Pengakuan tersebut disampaikan Kepala Pusat Peningkatan Penggunaan Produk Dalam Negeri Kemenperin, Kris Sasono Ngudi Wibowo, dalam seremoni pencapaian produksi ke-300.000 unit Isuzu Karawang Plant di Kabupaten Karawang, Jawa Barat, Senin (20/7/2026). Capaian produksi tersebut diraih dalam kurun waktu 10 tahun sejak pabrik mulai beroperasi pada 2015.
"PT IAMI adalah satu-satunya industri yang memproduksi kendaraan komersial yang semua produknya ber-TKDN," kata Kris.
Ia menjelaskan, hingga saat ini Isuzu telah memiliki 33 sertifikat TKDN dengan capaian tertinggi nilai TKDN ditambah bobot manfaat perusahaan (BMP) mencapai lebih dari 62 persen.
Menurut Kris, capaian tersebut menjadi salah satu bukti komitmen perusahaan dalam meningkatkan penggunaan komponen lokal sekaligus memperkuat struktur industri nasional melalui keterlibatan berbagai pelaku usaha dalam rantai pasok domestik.
"Hari ini tercatat Isuzu itu mempunyai 33 sertifikat TKDN dengan rentang lumayan tinggi, tertinggi itu TKDN plus BMP-nya di atas 62 persen. Ini capaian yang luar biasa dan ini salah satu pionir dari industri otomotif dalam melakukan komitmennya dalam peningkatan penggunaan produk dalam negerinya," katanya.
Kemenperin juga menyampaikan bahwa perhitungan TKDN saat ini mengacu pada Peraturan Menteri Perindustrian Nomor 35 Tahun 2025 yang menggantikan Peraturan Menteri Perindustrian Nomor 16 Tahun 2011. Dengan adanya perubahan regulasi tersebut, pemerintah meyakini nilai TKDN sejumlah produk Isuzu berpotensi meningkat setelah dilakukan pembaruan sertifikasi.
"Saya yakin kalau dihitung dengan ini ada beberapa TKDN yang mungkin tahun depan sudah harus diperbarui, saya yakin angkanya akan lebih dari 62," ujarnya.
Pemerintah berharap keberhasilan Isuzu dapat menjadi contoh bagi industri otomotif lainnya untuk terus meningkatkan kandungan lokal produk yang dipasarkan di Indonesia.

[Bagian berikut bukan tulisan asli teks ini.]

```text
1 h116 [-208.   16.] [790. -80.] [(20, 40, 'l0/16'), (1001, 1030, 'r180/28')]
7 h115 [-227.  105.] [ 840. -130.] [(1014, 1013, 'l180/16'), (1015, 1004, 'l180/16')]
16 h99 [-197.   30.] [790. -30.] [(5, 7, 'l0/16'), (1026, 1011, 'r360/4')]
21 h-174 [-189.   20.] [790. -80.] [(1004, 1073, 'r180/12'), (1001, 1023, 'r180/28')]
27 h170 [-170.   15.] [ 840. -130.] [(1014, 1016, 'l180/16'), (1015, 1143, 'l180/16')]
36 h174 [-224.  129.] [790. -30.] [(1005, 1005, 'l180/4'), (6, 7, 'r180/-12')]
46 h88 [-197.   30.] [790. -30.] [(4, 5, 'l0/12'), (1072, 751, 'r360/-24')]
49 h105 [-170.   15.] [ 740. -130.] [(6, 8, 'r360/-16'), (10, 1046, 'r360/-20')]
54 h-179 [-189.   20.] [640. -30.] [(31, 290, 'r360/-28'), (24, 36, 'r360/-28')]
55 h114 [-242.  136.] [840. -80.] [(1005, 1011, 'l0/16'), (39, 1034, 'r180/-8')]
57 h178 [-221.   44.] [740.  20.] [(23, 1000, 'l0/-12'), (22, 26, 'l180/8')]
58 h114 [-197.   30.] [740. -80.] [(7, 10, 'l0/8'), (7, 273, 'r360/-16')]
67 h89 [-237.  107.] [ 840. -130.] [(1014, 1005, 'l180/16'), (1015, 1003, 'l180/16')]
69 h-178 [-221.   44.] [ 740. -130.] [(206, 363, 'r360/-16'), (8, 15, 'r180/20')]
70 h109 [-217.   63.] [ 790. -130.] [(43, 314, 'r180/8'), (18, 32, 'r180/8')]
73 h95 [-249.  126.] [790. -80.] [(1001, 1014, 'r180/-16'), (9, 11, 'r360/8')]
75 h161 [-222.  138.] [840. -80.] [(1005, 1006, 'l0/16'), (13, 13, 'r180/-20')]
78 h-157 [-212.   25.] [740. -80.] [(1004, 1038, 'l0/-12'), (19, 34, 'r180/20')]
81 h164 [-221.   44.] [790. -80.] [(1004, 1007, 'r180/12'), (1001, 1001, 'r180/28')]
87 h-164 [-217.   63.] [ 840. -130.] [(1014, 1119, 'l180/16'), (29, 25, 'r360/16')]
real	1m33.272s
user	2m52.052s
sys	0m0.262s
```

Peningkatan penggunaan komponen dalam negeri dinilai menjadi salah satu faktor penting dalam mewujudkan industri nasional yang lebih mandiri dan berdaya saing.
"Kami berharap keberhasilan PT IAMI dapat menjadi inspirasi bagi seluruh pemangku kepentingan, perusahaan-perusahaan sejenis, perusahaan-perusahaan otomotif yang lain untuk terus meningkatkan kandungan lokal dan memperkuat kolaborasi dengan industri nasional. Dengan sinergi antara pemerintah dan dunia usaha, kita dapat membangun industri Indonesia yang semakin mandiri, berdaya saing dan berkelanjutan," imbuhnya.
Saat ini, Isuzu Karawang Plant memproduksi sejumlah kendaraan komersial untuk memenuhi kebutuhan pasar domestik, yakni Isuzu ELF, Isuzu GIGA, dan Isuzu Traga yang menjadi model dengan volume produksi terbesar. Selain itu, fasilitas tersebut juga memproduksi kendaraan UD Trucks, yaitu UD Quester dan UD Kuzer.
Tidak hanya memenuhi kebutuhan pasar dalam negeri, Isuzu Karawang Plant juga telah menjadi pusat produksi kendaraan komersial untuk ekspor sejak 2019. Hingga saat ini, kendaraan yang diproduksi di pabrik tersebut telah dipasarkan ke 25 negara, di antaranya Jepang, Afrika Selatan, Filipina, dan Panama.
Capaian seluruh produk Isuzu yang telah ber-TKDN menunjukkan penguatan industri otomotif nasional terus berjalan seiring dengan meningkatnya penggunaan komponen lokal. Dengan dukungan regulasi dan kolaborasi antara pemerintah serta dunia usaha, pengembangan industri kendaraan komersial berbasis komponen dalam negeri diharapkan semakin memberikan manfaat bagi perekonomian nasional dan perluasan pasar ekspor Indonesia.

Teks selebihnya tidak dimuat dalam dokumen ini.